Os produtos de conservas, nomeados também como produtos industrializados surgiu na metade do século XXVIII, com o intuito de produzir alimentos de boa qualidade com o mesmo gosto para os soldados que estavam na guerra. Consoante, na contemporaneidade não é diferente, as pessoas ainda consumem esses alimentos por ter um gosto bom e passar dias conservados. O problema é que ao decorrer do tempo, os brasileiros passaram a desenvolver maus hábitos em relação a alimentação, desencadeando o uso ultrapassado desses alimentos industrializados em seus cardápios, que consumidos exageradamente podem causar diversos tipos de doenças.

Em primeira análise a difusão de tais mantimentos cresce no país por seu baixo custo e praticidade,no entanto,os riscos para a saúde também se elevam.Acerca disso,no ano de 2019,o pesquisador Kevin Hall,conduziu estudos que comprovam a relação de tais comidas prontas para consumo com aumento no nível de obesidade e sensação de insaciedade.Sob essa perspectiva,é notório que a substituição constante de refeições caseiras por manufaturadas é um habito o qual, ao longo prazo, pode ser patológico para corpo do cidadão brasileiro.
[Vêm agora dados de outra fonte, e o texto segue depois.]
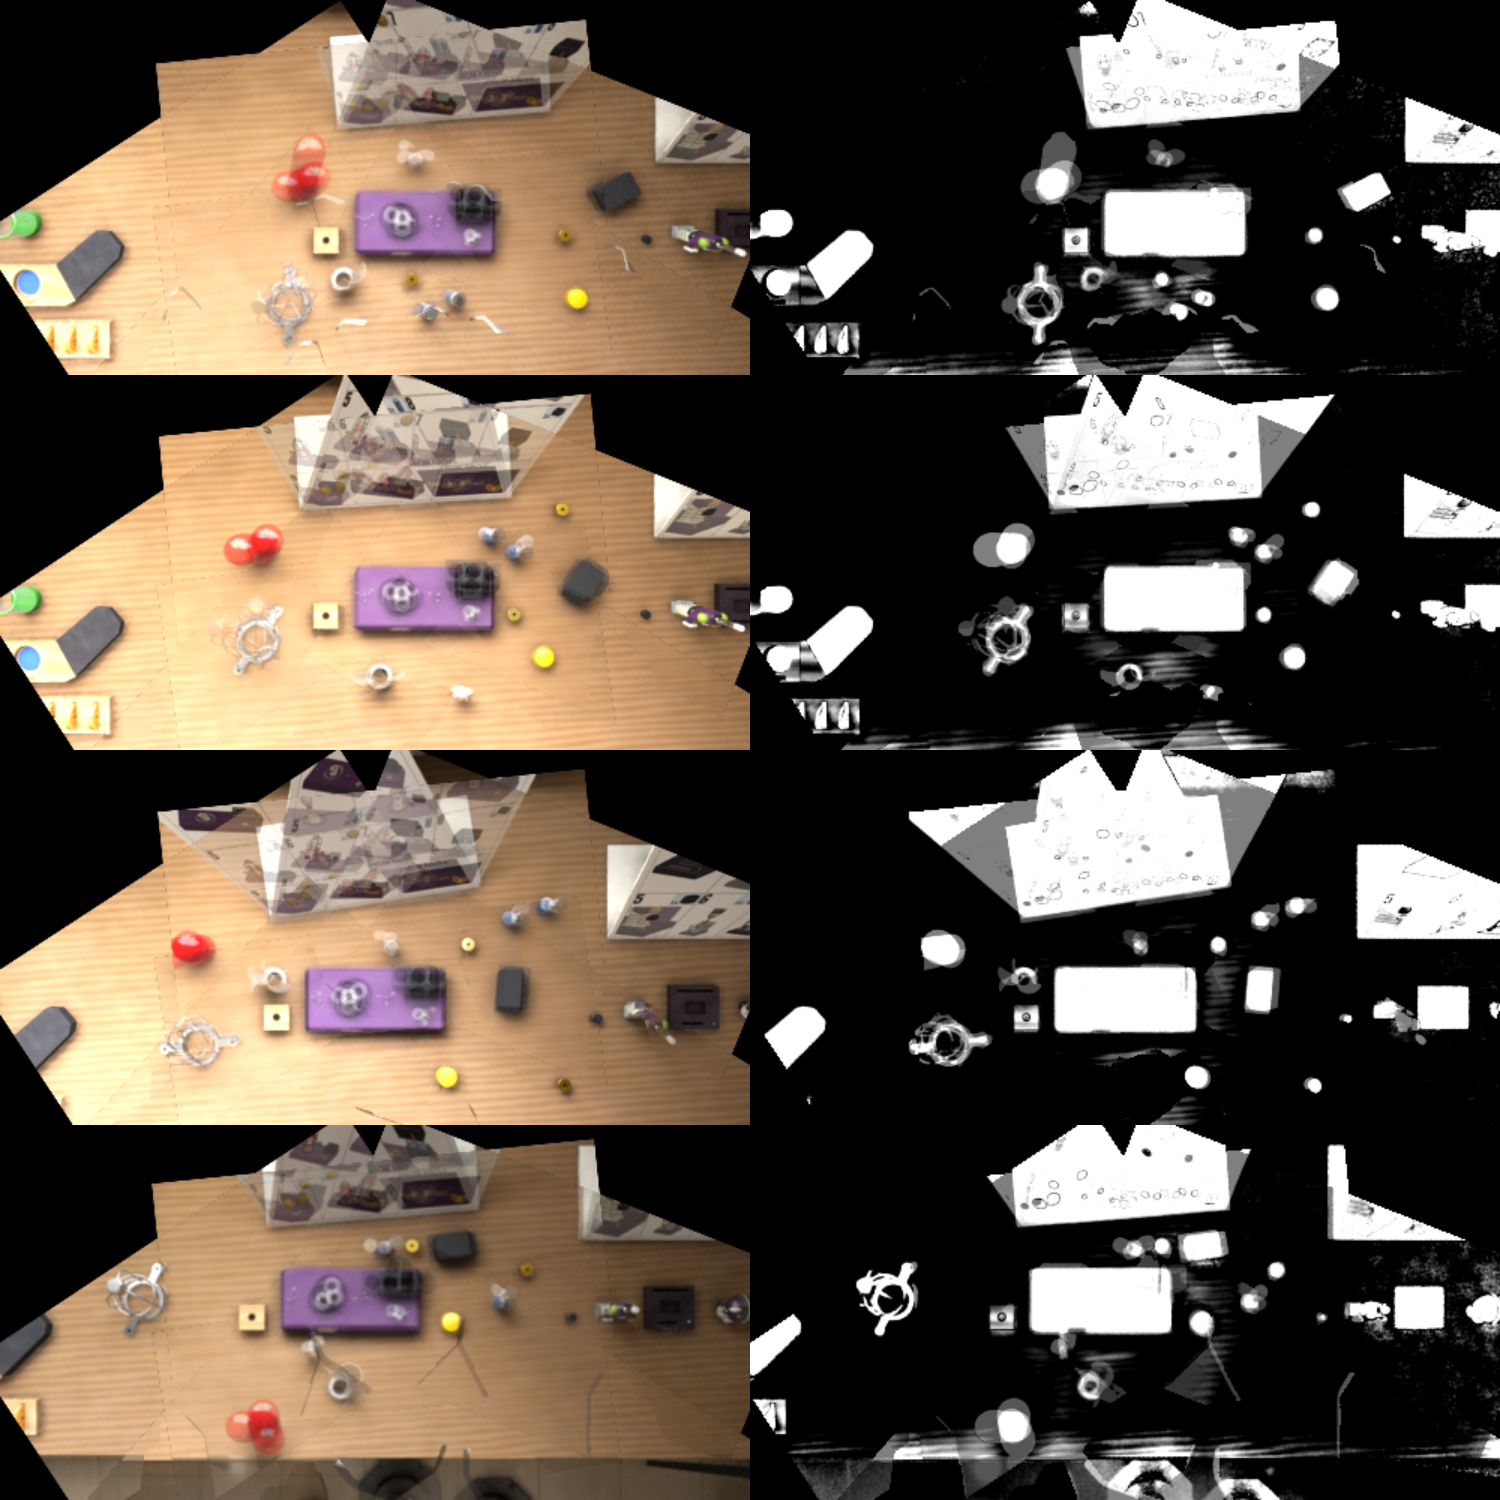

Logo, a praticidade gera graves consequências.

Vale ressaltar se a passividade da população diante das imposições midiáticas. Isso acontece porque, de acordo com a Escola de Frankfurt, os meios de comunicação utilizam das artes para controlar o agir e o pensar das pessoas. Sob esse viés, evidencia-se tal controle, por meio das propagandas realizadas pelas grandes redes de “fast food”, na qual mostra as pessoas sorridentes e animadas consumidos alimentos com alto teor calórico. Desse modo, fica claro, como, a passividade, faz o consumo desses produtos aumentar, uma vez que, essa prática é sinônimo de felicidade.

Assim, as medidas exequíveis são necessárias para conter essa problemática. Logo, compete ao Ministério da Saúde, principal órgão que rege os investimentos nesse setor, promover propagandas, por meio da televisão, rádio e das redes sociais, acerca dos perigos de consumir excessivamente produtos industrializados, a fim de incentivar mudanças no padrão alimentar brasileiro.